Syracuse officially accepted an invitation to the bowl on December 3, 2010. Second year head coach Doug Marrone, who grew up in the Bronx, just minutes from the old Yankee Stadium led the Orange to a 7–5 record and their first bowl game since the 2004 Champs Sports Bowl. Syracuse was required to win seven games in order to become bowl-eligible as two of their victories came over Football Championship Subdivision opponents. Only one of the victories is allowed to count toward bowl eligibility.

==Game summary==
Despite the cold weather, both teams had strong offensive performances, with Delone Carter rushing for 198 yards and two touchdowns, while Ryan Nassib threw for 239 yards and three touchdowns, with Marcus Sales catching all three of them for 172 yards. The game's outcome was ultimately decided by a controversial taunting penalty on Adrian Hilburn, which led to Kansas State attempting a game-tying two-point conversion from the 17-yard line.
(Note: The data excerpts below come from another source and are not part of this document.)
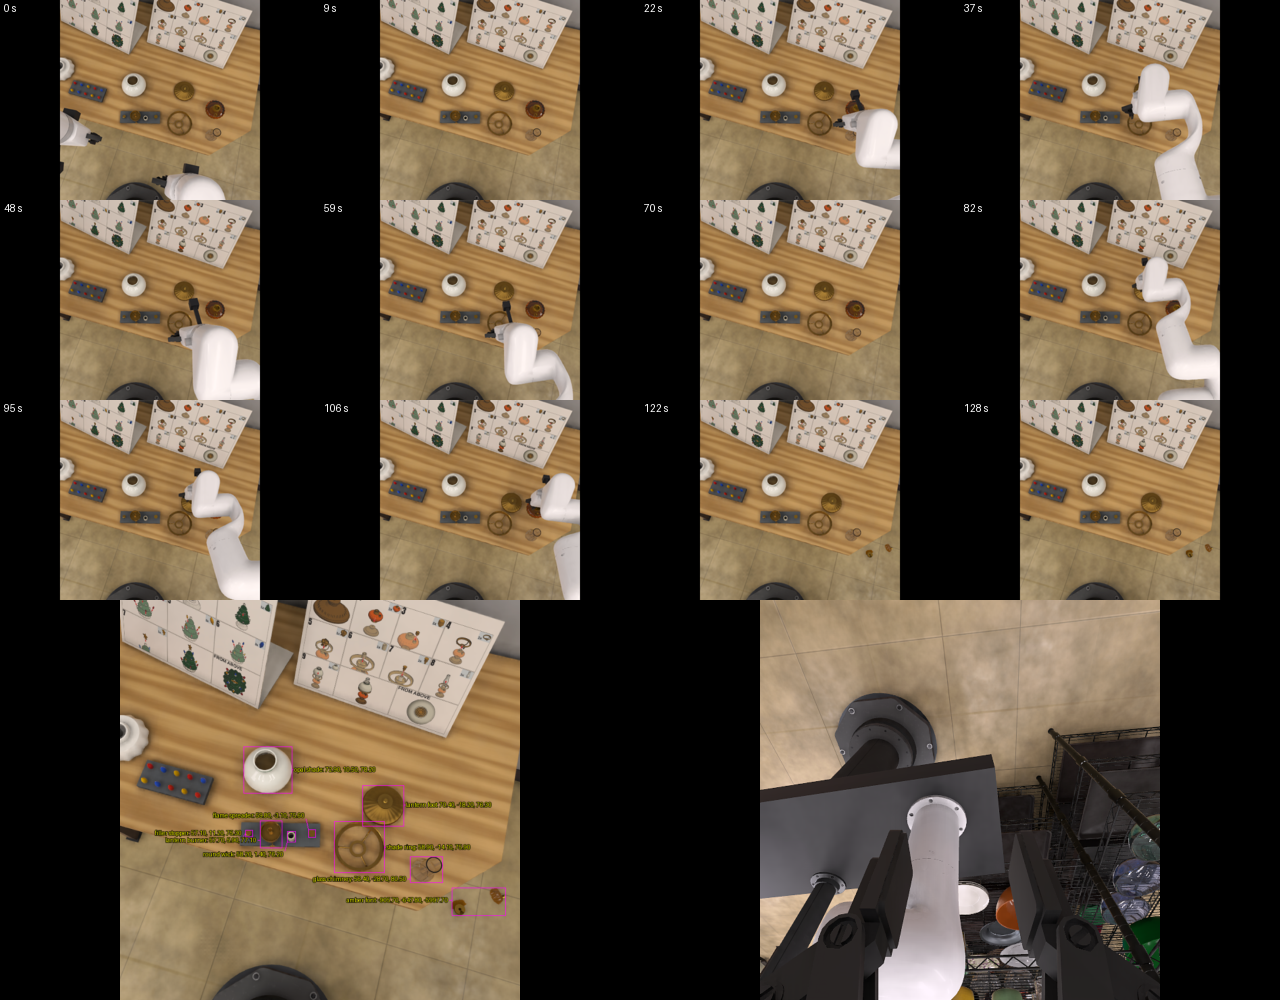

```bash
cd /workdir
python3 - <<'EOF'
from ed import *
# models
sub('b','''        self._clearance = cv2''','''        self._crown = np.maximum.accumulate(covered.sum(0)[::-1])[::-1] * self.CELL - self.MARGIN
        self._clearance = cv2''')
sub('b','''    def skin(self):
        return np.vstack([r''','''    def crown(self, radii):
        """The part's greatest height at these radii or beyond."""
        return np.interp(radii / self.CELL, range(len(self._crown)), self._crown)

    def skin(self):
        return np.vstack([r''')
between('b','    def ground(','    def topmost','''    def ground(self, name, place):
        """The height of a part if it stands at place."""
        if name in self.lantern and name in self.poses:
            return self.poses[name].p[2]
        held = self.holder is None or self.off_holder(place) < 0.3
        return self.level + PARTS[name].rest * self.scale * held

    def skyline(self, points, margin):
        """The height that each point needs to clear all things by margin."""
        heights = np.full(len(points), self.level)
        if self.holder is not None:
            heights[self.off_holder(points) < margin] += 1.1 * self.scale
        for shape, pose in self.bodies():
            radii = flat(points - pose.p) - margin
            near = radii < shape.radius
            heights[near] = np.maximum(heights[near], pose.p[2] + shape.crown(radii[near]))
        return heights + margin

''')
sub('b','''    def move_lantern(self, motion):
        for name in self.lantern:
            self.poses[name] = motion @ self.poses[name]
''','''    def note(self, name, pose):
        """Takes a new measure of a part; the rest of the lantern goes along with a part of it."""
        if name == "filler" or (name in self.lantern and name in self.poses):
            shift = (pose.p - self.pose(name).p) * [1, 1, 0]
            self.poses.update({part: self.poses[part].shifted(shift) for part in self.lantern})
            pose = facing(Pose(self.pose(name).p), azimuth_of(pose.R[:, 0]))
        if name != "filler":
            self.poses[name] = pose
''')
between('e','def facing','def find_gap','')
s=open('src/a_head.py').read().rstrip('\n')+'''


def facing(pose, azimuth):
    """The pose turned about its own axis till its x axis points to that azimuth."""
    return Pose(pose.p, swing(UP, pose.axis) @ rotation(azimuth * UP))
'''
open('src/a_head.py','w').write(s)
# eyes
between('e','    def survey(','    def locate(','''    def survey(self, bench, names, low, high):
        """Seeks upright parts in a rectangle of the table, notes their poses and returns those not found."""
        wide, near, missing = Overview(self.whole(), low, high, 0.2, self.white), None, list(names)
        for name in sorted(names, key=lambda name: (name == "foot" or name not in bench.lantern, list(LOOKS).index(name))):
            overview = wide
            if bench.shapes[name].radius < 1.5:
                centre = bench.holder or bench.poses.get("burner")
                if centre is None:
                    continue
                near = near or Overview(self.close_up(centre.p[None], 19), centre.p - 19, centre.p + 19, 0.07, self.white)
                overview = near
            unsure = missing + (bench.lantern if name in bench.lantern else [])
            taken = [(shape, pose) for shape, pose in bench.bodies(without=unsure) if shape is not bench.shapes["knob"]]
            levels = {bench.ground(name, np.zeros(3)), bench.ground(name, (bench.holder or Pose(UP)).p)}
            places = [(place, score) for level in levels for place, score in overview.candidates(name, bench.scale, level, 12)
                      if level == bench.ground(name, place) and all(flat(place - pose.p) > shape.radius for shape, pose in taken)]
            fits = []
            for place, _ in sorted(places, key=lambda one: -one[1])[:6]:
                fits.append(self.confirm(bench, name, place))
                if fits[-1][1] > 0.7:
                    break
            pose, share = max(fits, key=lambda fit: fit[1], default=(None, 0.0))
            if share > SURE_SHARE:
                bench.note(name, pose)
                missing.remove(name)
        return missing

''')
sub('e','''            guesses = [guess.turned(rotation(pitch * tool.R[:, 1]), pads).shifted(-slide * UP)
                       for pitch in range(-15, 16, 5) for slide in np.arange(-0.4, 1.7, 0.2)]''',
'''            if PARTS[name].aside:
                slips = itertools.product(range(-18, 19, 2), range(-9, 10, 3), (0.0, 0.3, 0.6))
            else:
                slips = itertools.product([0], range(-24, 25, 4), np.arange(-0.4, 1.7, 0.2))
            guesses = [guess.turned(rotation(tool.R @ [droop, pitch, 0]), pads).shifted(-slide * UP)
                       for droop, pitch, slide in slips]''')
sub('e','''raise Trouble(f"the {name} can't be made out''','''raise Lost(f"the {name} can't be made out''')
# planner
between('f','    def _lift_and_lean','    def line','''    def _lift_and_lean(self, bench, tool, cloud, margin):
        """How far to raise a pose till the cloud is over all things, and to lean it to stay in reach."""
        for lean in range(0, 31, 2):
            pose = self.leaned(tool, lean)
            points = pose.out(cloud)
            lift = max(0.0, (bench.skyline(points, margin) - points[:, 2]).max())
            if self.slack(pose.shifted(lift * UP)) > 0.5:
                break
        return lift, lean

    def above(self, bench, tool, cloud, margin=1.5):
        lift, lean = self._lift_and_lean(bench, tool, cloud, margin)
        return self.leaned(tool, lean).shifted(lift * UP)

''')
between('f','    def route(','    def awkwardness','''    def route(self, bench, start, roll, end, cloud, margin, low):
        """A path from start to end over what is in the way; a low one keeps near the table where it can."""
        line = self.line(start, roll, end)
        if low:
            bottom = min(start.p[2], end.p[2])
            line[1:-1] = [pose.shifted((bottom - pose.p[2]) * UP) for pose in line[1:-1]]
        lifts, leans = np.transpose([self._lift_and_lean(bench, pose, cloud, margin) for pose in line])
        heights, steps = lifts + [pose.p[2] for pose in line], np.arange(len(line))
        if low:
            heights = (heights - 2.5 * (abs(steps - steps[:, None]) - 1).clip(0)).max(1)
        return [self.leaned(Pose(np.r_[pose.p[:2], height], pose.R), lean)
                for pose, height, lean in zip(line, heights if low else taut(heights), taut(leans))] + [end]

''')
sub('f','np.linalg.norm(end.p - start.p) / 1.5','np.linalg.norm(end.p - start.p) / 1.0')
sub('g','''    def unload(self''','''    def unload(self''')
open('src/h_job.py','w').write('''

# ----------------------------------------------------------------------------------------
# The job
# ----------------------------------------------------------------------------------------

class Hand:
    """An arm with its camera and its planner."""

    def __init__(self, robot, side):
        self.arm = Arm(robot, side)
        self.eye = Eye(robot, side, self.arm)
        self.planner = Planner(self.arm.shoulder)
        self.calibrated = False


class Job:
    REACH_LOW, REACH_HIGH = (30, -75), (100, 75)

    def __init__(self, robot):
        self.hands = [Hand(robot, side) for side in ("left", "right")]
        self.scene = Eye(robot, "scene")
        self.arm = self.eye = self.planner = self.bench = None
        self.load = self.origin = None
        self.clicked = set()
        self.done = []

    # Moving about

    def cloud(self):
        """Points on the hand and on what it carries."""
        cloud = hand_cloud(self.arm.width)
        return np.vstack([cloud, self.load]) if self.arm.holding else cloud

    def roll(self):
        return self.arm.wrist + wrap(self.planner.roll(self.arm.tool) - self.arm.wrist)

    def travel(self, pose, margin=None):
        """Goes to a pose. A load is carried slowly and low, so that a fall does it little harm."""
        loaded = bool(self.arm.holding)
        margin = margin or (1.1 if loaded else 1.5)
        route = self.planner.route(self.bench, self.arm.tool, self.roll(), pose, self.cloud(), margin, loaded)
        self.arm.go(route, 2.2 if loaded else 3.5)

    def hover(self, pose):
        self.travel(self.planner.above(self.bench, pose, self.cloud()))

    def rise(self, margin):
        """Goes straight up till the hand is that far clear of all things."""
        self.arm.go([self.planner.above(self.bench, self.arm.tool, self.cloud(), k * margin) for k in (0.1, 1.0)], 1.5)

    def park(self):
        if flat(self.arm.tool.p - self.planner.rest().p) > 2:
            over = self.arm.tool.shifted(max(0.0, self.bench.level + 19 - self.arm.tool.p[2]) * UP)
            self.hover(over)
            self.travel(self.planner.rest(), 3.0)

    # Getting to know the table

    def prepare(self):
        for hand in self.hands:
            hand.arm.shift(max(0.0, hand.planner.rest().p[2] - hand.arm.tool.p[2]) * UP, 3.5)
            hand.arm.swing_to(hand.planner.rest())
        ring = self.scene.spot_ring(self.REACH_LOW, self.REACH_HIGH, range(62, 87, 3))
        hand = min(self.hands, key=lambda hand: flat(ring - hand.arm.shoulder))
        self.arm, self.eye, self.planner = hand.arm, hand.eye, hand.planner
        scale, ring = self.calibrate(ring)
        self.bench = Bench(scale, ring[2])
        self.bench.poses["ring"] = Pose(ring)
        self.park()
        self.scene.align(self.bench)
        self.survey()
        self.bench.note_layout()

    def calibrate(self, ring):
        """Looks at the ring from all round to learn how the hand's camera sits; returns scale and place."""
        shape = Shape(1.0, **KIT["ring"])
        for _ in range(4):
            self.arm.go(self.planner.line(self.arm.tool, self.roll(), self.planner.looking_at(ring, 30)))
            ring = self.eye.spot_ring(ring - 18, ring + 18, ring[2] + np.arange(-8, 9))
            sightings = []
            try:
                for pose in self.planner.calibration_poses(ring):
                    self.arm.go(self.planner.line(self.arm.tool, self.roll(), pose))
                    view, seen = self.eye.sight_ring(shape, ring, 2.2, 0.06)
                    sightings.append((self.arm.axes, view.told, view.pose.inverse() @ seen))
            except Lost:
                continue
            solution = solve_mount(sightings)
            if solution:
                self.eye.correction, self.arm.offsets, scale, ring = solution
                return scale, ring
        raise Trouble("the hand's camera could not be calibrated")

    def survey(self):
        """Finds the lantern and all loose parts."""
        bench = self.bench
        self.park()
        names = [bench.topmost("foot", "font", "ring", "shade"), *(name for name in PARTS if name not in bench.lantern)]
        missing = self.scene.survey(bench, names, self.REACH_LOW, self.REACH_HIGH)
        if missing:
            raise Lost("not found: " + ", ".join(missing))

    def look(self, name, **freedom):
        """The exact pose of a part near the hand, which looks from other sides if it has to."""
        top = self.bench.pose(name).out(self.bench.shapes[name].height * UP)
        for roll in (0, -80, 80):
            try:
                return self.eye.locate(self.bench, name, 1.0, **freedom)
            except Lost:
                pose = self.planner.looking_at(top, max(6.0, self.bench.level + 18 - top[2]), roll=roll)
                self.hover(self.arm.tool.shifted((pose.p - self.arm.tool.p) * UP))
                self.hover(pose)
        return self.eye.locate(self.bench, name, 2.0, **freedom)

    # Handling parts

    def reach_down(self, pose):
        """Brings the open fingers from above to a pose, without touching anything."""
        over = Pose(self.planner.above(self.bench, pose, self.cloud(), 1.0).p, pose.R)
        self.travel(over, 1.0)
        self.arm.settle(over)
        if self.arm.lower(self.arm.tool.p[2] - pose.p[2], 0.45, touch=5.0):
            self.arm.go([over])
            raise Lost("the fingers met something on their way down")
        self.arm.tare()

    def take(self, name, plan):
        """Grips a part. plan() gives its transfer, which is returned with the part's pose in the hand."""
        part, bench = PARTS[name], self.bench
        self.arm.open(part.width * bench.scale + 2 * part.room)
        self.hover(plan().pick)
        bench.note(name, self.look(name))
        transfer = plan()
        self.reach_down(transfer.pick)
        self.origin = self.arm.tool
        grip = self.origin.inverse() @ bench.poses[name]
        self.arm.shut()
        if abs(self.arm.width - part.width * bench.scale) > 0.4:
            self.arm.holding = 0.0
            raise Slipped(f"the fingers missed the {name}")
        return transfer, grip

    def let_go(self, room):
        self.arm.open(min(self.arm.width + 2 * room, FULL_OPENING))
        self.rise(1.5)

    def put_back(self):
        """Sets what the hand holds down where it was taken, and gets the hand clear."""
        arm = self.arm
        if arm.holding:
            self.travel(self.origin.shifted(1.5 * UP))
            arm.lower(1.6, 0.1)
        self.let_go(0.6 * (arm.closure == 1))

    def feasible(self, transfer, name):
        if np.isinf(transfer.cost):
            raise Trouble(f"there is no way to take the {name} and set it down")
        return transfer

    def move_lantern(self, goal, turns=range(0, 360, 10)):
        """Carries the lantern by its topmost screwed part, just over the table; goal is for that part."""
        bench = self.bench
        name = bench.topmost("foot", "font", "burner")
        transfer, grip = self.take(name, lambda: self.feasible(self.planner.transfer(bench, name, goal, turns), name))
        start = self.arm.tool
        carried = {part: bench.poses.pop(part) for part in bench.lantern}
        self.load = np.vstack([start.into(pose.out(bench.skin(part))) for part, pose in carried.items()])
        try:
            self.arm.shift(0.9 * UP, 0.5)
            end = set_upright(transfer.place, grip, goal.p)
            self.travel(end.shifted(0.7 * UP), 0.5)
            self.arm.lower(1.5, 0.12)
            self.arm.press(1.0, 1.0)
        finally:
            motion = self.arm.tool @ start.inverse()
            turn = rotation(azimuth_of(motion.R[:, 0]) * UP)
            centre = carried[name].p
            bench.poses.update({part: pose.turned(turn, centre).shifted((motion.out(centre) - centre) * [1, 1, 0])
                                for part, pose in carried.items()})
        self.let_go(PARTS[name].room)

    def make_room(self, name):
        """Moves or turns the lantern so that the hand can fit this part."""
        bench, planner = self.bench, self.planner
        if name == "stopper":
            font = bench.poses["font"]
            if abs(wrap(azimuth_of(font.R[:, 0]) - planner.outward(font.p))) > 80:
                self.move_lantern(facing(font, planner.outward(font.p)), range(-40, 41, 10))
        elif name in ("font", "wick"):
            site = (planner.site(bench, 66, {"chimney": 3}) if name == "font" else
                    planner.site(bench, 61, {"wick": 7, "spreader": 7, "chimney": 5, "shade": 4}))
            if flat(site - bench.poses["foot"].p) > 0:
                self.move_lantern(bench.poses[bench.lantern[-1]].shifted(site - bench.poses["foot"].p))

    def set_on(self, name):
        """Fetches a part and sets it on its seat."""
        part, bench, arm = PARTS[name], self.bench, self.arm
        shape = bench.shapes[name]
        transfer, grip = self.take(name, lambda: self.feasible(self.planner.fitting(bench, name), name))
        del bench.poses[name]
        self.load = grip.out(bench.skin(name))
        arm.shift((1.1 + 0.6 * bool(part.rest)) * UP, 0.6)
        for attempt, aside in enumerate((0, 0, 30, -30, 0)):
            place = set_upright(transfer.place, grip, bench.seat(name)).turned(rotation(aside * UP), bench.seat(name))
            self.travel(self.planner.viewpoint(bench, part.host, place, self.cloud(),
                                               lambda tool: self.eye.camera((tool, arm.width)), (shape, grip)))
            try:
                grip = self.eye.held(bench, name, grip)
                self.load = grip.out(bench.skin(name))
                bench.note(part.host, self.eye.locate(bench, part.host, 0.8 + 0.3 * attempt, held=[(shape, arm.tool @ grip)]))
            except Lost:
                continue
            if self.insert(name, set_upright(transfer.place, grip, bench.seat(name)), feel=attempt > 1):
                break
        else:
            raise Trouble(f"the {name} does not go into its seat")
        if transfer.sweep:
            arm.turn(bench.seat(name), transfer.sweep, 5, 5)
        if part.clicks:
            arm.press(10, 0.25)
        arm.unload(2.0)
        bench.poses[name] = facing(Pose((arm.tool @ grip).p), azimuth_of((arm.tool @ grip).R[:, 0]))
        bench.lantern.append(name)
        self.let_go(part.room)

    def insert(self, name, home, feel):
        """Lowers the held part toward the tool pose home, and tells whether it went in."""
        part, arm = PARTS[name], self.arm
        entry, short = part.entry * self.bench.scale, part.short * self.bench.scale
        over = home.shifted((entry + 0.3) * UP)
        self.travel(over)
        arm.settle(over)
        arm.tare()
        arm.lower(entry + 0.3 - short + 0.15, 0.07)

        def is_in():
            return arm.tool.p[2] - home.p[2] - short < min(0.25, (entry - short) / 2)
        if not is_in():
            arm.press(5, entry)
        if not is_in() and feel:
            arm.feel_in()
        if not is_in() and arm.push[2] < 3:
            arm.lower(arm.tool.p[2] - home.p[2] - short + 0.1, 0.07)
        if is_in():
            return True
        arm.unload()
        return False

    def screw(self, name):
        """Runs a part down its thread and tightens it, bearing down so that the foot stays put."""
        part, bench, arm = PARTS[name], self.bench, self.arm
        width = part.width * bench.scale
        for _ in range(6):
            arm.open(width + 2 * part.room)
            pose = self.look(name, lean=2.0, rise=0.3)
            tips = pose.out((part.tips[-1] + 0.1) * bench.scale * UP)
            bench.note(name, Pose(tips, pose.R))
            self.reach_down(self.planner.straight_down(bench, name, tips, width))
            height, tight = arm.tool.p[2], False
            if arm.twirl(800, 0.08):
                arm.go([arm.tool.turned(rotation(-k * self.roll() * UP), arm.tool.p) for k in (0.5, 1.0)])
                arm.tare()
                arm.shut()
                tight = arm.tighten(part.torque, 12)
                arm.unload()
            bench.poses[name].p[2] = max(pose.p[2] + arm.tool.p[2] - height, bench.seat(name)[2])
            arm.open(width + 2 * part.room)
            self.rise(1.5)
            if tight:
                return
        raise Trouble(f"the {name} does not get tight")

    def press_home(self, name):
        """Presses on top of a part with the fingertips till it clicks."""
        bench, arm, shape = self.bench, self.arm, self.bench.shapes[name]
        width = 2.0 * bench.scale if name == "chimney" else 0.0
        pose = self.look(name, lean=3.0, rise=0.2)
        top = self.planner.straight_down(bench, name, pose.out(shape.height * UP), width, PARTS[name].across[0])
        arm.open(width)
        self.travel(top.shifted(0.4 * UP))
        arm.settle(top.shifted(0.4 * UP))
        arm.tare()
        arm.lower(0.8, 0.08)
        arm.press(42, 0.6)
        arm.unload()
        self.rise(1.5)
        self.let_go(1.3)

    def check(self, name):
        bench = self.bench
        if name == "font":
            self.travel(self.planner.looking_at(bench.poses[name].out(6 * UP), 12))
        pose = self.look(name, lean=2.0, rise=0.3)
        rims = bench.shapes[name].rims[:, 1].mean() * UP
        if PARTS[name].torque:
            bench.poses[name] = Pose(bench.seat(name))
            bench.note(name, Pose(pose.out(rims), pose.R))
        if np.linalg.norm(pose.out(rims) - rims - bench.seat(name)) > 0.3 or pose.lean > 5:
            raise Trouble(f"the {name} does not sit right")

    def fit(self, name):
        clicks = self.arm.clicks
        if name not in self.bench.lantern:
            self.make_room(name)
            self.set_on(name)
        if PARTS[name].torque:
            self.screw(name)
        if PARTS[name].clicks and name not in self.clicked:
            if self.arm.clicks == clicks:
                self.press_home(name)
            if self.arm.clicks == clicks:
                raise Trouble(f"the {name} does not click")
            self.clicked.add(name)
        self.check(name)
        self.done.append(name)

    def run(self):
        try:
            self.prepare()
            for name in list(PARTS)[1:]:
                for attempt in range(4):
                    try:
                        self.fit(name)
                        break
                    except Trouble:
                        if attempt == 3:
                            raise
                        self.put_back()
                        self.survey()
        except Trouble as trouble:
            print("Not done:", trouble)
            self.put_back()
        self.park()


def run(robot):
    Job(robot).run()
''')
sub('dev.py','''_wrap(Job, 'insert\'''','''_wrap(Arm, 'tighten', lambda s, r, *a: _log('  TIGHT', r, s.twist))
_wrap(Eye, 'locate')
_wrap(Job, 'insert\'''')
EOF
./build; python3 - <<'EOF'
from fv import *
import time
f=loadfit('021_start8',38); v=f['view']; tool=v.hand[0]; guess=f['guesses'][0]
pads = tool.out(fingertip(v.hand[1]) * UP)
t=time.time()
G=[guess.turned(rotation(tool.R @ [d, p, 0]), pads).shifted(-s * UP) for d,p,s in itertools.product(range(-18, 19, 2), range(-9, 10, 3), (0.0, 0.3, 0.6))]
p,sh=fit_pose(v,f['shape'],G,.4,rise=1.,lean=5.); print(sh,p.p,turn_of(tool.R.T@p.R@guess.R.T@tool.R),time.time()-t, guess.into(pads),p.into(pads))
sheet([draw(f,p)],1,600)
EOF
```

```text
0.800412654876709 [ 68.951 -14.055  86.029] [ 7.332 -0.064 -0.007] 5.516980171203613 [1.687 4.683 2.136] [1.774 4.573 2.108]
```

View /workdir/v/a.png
Syracuse's defense held strong, and they won the game 36–34.

===Controversial Taunting call===
With 1:13 left in the game, Kansas State's Adrian Hilburn scored a 30-yard touchdown to pull KSU within two points of a tie. Following the score, Hilburn made a military hand salute toward the crowd and was penalized for unsportsmanlike conduct. Because of the 15-yard penalty, Kansas State had to attempt a two-point conversion from the 17-yard line. The conversion failed, accounting for the margin in the final score. The call was considered highly controversial, and according to ESPN determined the outcome of the game.

===Aftermath===
Due to the impact from this call, the NCAA chose in the next year's rule changes to not penalize celebrating in general but to penalize only taunting. The call was called "one of the most infamous plays of the college football season in 2010" and was given the name "The Bronx Salute." It later was used as an example of incorrect interpretation of the new celebration rules.

===Scoring===

| Scoring Play | Score |
1st Quarter
| KSU - Daniel Thomas 51-yard run (Josh Cherry kick), 14:32 | KSU 7–0 |
| SYR - Ryan Nassib 52-yard pass to Marcus Sales (Ross Krautman kick), 3:16 | TIE 7-7 |
2nd Quarter
| SYR - Ryan Nassib 36-yard pass to Marcus Sales (Ross Krautman kick), 9:35 | SYR 14–7 |
| KSU - Daniel Thomas 10-yard run (Josh Cherry kick), 1:51 | TIE 14-14 |
3rd Quarter
| SYR - Delone Carter 7-yard run (Ross Krautman kick), 12:11 | SYR 21–14 |
| KSU - Carson Coffman 10-yard pass to Chris Harper (Josh Cherry kick), 6:34 | TIE 21-21 |
| SYR - Delone Carter 15-yard run (Ross Krautman kick missed), 2:11 | SYR 27–21 |
4th Quarter
| KSU - Daniel Thomas 1-yard run (Josh Cherry kick), 11:03 | KSU 28–27 |
| SYR - Ryan Nassib 44-yard pass to Marcus Sales (Two-point conversion failed), 7:53 | SYR 33–28 |
| SYR - Ross Krautman 39-yard field goal, 3:08 | SYR 36–28 |
| KSU - Carson Coffman 30-yard pass to Adrian Hilburn (Two-Point Conversion Failed), 1:13 | SYR 36–34 |

===Statistics===

| Statistics | Kansas St. | Syracuse |
|---|---|---|
| First downs | 19 | 23 |
| Total offense, plays-yards | 61-379 | 65-498 |
| Rushes-yards (net) | 121 | 259 |
| Passes, Comp-Att-Yds | 18-25-258 | 13–22–239 |
| Fumbles-Interceptions | 0-0 | 1–0 |
| Time of Possession | 31:38 | 28:22 |

==Notes==
- This was the first bowl game played in New York since the 1962 Gotham Bowl (at old Yankee Stadium), where 6,166 fans saw Nebraska defeat Miami 36–34 on frozen turf.
- Syracuse and Kansas State met twice before in school history. All of their matchups have come in bowl games. K-State defeated the Orange in the 1997 Fiesta Bowl, 35-18 and the Orange were victorious by a score of 26–3 in the 2001 Insight.com Bowl. This was their first meeting outside the Phoenix Metropolitan Area.
- Senior Andrew Lewis and freshman Brice Hawkes were suspended for a rules violation by Syracuse head coach Doug Marrone.
- The final result of the 2010 Pinstripe Bowl was subject to criticism due to an "Excessive Celebration" Penalty against Kansas State (see section above: The Bronx Salute).